Stefan Milojević

Personal information
- Full name: Stefan Milojević
- Date of birth: 20 February 1991 (age 34)
- Place of birth: Brest, France
- Height: 1.93 m (6 ft 4 in)
- Position: Defender

Youth career
- Mallorca

Senior career*
- Years: Team / Apps / (Gls)
- 2010: Dubnica / 0 / (0)
- 2011: Teleoptik / 11 / (0)
- 2012: Košice / 1 / (0)
- 2012–2013: BSK Borča / 13 / (0)
- 2013: Bežanija / 4 / (0)
- 2014: Airdrieonians / 17 / (0)
- 2014–2015: Greenock Morton / 21 / (1)
- 2015: ViOn Zlaté Moravce / 4 / (0)

= Stefan Milojević (footballer, born 1991) =

Serbian footballer

Stefan Milojević (Стефан Милојевић; born 20 February 1991) is a Serbian football defender who last played for ViOn Zlaté Moravce. His father Goran Milojević was also a footballer.

==Club career==
While at Spain, Milojević started his career at Mallorca before returning to Serbia, where he joined Teleoptik as a professional.

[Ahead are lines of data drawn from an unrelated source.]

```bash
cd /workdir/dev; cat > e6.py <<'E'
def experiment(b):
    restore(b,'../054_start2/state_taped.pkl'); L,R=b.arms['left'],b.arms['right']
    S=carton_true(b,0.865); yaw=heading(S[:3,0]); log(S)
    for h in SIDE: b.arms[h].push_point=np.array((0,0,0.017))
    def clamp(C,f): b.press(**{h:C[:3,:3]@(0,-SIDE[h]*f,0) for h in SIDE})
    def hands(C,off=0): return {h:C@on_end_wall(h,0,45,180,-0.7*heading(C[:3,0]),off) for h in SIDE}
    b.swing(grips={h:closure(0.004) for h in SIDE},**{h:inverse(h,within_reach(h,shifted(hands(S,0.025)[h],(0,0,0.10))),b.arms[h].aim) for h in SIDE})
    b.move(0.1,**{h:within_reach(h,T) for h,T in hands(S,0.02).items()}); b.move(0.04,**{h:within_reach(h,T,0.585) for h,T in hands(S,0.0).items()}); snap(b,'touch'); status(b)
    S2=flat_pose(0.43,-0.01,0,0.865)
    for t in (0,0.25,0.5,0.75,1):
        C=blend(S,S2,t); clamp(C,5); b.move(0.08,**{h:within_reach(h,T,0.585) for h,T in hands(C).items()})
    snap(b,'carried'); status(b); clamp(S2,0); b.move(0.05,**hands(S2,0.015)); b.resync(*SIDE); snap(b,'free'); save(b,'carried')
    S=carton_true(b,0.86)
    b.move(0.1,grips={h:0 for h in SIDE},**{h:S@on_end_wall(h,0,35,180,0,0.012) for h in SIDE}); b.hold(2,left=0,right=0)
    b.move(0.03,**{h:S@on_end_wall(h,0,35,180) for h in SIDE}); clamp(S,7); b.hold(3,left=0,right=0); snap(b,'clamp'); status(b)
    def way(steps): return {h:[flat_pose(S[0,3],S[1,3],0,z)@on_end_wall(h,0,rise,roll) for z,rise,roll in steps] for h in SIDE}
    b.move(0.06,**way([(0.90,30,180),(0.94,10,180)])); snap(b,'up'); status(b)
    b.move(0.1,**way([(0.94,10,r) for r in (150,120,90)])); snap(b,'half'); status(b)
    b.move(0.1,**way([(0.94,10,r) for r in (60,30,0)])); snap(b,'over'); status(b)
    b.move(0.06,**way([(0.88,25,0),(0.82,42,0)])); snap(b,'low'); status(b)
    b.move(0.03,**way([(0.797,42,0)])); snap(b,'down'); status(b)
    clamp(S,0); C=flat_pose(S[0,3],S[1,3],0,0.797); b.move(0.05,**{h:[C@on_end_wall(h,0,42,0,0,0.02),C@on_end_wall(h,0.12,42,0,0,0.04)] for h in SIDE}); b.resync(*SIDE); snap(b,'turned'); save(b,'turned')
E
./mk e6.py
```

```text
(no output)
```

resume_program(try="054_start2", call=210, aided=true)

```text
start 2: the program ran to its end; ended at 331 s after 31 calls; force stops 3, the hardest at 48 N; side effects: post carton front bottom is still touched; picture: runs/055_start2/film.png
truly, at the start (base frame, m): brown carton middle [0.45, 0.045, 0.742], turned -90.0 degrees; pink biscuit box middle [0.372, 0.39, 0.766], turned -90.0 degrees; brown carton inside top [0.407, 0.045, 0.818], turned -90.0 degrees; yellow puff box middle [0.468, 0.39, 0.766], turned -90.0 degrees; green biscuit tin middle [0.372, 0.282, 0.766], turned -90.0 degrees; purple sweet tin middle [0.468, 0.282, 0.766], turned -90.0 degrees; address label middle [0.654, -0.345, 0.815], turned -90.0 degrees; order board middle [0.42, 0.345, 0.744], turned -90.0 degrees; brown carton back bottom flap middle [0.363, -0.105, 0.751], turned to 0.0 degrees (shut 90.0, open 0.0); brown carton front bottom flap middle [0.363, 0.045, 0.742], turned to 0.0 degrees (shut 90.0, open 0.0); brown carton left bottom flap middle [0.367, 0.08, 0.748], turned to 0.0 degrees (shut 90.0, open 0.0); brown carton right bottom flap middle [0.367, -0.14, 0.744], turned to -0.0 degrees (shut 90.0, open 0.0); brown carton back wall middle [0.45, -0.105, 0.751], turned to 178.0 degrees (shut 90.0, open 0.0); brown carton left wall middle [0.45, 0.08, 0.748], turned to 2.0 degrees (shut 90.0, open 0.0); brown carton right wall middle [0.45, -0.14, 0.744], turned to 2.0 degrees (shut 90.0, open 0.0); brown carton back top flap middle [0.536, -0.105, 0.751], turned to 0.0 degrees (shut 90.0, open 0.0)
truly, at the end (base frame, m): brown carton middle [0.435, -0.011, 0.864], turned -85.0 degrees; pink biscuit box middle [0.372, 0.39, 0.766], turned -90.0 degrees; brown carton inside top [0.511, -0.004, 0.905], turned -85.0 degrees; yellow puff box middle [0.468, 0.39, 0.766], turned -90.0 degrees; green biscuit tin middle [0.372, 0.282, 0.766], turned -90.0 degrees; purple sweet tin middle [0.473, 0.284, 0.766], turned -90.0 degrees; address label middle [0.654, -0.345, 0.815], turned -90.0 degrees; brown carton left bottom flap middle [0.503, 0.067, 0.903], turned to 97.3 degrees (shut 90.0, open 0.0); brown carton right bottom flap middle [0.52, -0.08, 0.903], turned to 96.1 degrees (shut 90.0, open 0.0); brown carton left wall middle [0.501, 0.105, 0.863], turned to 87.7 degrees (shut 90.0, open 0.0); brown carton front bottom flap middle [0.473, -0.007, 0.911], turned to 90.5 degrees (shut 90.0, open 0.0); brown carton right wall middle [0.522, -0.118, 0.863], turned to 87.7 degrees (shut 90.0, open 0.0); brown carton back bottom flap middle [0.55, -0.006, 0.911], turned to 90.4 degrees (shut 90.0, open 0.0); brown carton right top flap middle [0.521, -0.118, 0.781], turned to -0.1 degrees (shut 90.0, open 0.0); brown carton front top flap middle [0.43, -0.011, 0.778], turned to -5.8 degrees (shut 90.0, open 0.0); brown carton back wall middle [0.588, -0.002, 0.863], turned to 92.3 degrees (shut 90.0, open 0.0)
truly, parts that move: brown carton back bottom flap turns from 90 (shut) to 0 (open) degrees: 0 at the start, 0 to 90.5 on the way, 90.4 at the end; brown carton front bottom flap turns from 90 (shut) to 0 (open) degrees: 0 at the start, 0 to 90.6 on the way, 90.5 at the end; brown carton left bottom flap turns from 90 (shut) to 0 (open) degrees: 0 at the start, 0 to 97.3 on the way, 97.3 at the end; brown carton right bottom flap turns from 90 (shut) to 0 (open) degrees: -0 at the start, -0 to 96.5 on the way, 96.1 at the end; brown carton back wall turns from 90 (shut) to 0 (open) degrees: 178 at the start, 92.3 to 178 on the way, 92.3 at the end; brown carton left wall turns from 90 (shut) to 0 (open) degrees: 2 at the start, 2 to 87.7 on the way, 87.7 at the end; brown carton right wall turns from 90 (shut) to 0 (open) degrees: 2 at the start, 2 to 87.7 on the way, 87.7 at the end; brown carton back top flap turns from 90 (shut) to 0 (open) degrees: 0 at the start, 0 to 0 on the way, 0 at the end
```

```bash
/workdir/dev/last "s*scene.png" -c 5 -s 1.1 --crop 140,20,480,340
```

In January 2012, he joined Slovak club MFK Košice on a two-year contract. After six months at the club, Milojević joined BSK Borča in July 2012. Milojević have since moved to Bežanija.

In January 2014, Milojević have been training with Airdrieonians and then joined the club until the end of a season following a trial. He made his debut for the club on 11 January 2014, in a 3-0 win over Ayr United. Since making his debut, Milojević have established himself in the first team and made sixteen appearances for the club. He helped the club survive in League One that he was offered a new contract, but Milojević rejected it.

Milojević signed for Greenock Morton under freedom of contract in June 2014 one a year-contract and revealed that he was linked with a move to Dunfermline Athletic, but preferred to join Morton, citing a better option. Milojević scored his first goal, in a 2-1 win over Peterhead on 23 August 2014. After suffering an injury late on in the season, Milojević was released at the end of his contract.

==Honours==
Morton
- Scottish League One: 2014-15

==Personal life==
Born in Brest to a Serbian parents, Milojević moved to Spain when his father moved to a Spanish club and spent ten years in Spain, qualifying him for Spanish citizenship.

Milojević is the founder and president of a neo-Nazi biker gang called United Tribuns, which controls drug trafficking in Mallorca. In November 2025, he was arrested for alleged crimes of drug trafficking, arms trafficking, bribery and belonging to a criminal organization.